Il n’y a donc pas lieu de statuer sur de telles demandes.
Sur la demande de révocation de l’ordonnance de clôture
L’article 802 du Code de procédure civile dispose que « Après l’ordonnance de clôture, aucune conclusion ne peut être déposée ni aucune pièce produite aux débats, à peine d’irrecevabilité prononcée d’office.
Sont cependant recevables les demandes […] de révocation de l’ordonnance de clôture. […] »
En l’espèce,
Le Juge de la mise en état a instauré un calendrier de procédure le 13 juin 2025 prévoyant notamment que Mme [H] [V] conclut avant le 03 octobre 2025 et les deux défendeurs avant le 05 décembre 2025.
Par courrier électronique du 10 décembre 2025 adressé au Juge de la mise en état, la SNC SRAE BN a sollicité le report de la clôture, au motif qu’elle a eu connaissance des écritures du SYNDICAT le 09 décembre 2025.
Le Juge de la mise en état n’a manifestement pas entendu faire droit à cette demande et prononcé la clôture le 12 décembre 2025.
Le Tribunal observe que contrairement à ce qui est soutenu, les dernières conclusions du SYNDICAT ont été notifiées par voie électronique le 02 décembre 2025, non le 09 décembre 2025 ainsi que le soutient la SNC SRAE BN.
Elle a donc disposé d’un temps suffisant pour organiser sa défense.
Dans ces circonstances, sa demande de révocation de l’ordonnance de clôture sera rejetée.
En conséquence de quoi, les prétention et moyens figurant dans ses conclusions reçues le 12 décembre 2025 à 16h42 seront déclarés irrecevables, sauf en ce qui concerne la demande de révocation de l’ordonnance de clôture.
Ne seront ainsi prise en compte que ses dernières concusions avant cette date, soit celles notifiées par voie électronique le 28 juillet 2025.
Sur les demandes en paiement de Mme [H] [V]
Les articles 1103 et 1104 du Code civil prévoient que les contrats tiennent lieu de loi à ceux qui les ont faits et doivent être négociés, formés et exécutés de bonne foi.
Par application de l’article 1719 du Code civil, le bailleur est tenu de délivrer au preneur la chose louée, d’entretenir cette chose en état de servir à l’usage pour lequel elle a été louée, d’en faire jouir paisiblement le preneur pendant la durée du bail. Cette dernière obligation n’étant pas de l’essence du contrat, les parties peuvent la restreindre, notamment par une clause prévoyant que le preneur ne pourra être indemnisé des conséquences de travaux en cours dans les parties communes d’un immeuble.

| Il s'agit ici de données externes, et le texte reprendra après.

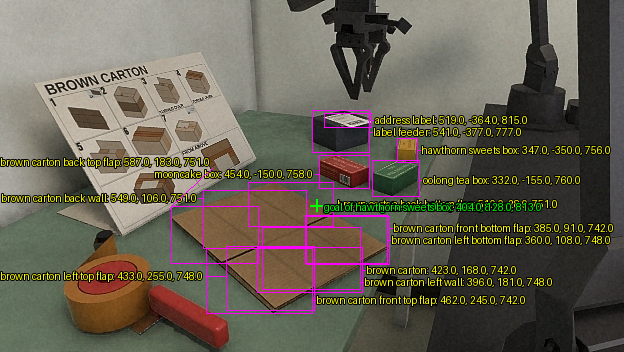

L’article 1720 du code précité oblige le bailleur à délivrer la chose en bon état de réparations de toute espèce et d’y faire, pendant la durée du bail, toutes les réparations qui peuvent devenir nécessaires, autres que les locatives.
Il doit également garantir le preneur des vices cachés, selon les prévisions de l’article 1722 du code précité.
L’impossibilité d’user de la chose louée conformément à sa destination est assimilée à sa destruction en totalité, au sens de l’article 1722 du Code civil.
De fait, en vertu de l’article 1170 du même code, le bailleur ne peut s’exonérer de ses obligations essentielles par des clauses qui videraient le contrat de sa substance, et plus spécialement de son obligation de délivrance.
En application de l’article 1725 du même code, le bailleur n’est pas tenu de garantir le preneur du trouble que des tiers apportent par voie de fait à sa jouissance, sauf au preneur à les poursuivre en son nom personnel. Il doit cependant accomplir les diligences nécessaires auprès du syndicat des copropriétaires pour remédier aux troubles subis par le locataire provenant des parties communes de l’immeuble.
Parallèlement, les articles 1728 et 1729 du Code civil imposent au preneur de payer le loyer au terme convenu. Il n’y est cependant pas tenu lorsqu’il se trouve dans l’impossibilité totale d’utiliser les lieux loués conformément à leur destination contractuelle.
Par application de l’article 1219 du Code civil, le preneur qui entend se prévaloir de l’exception d’inexécution pour retenir le paiement du loyer doit démontrer la carence du bailleur et la gravité de l’atteinte portée à sa jouissance, caractérisé par l’impossibilité d’user du bien conformément à sa destination.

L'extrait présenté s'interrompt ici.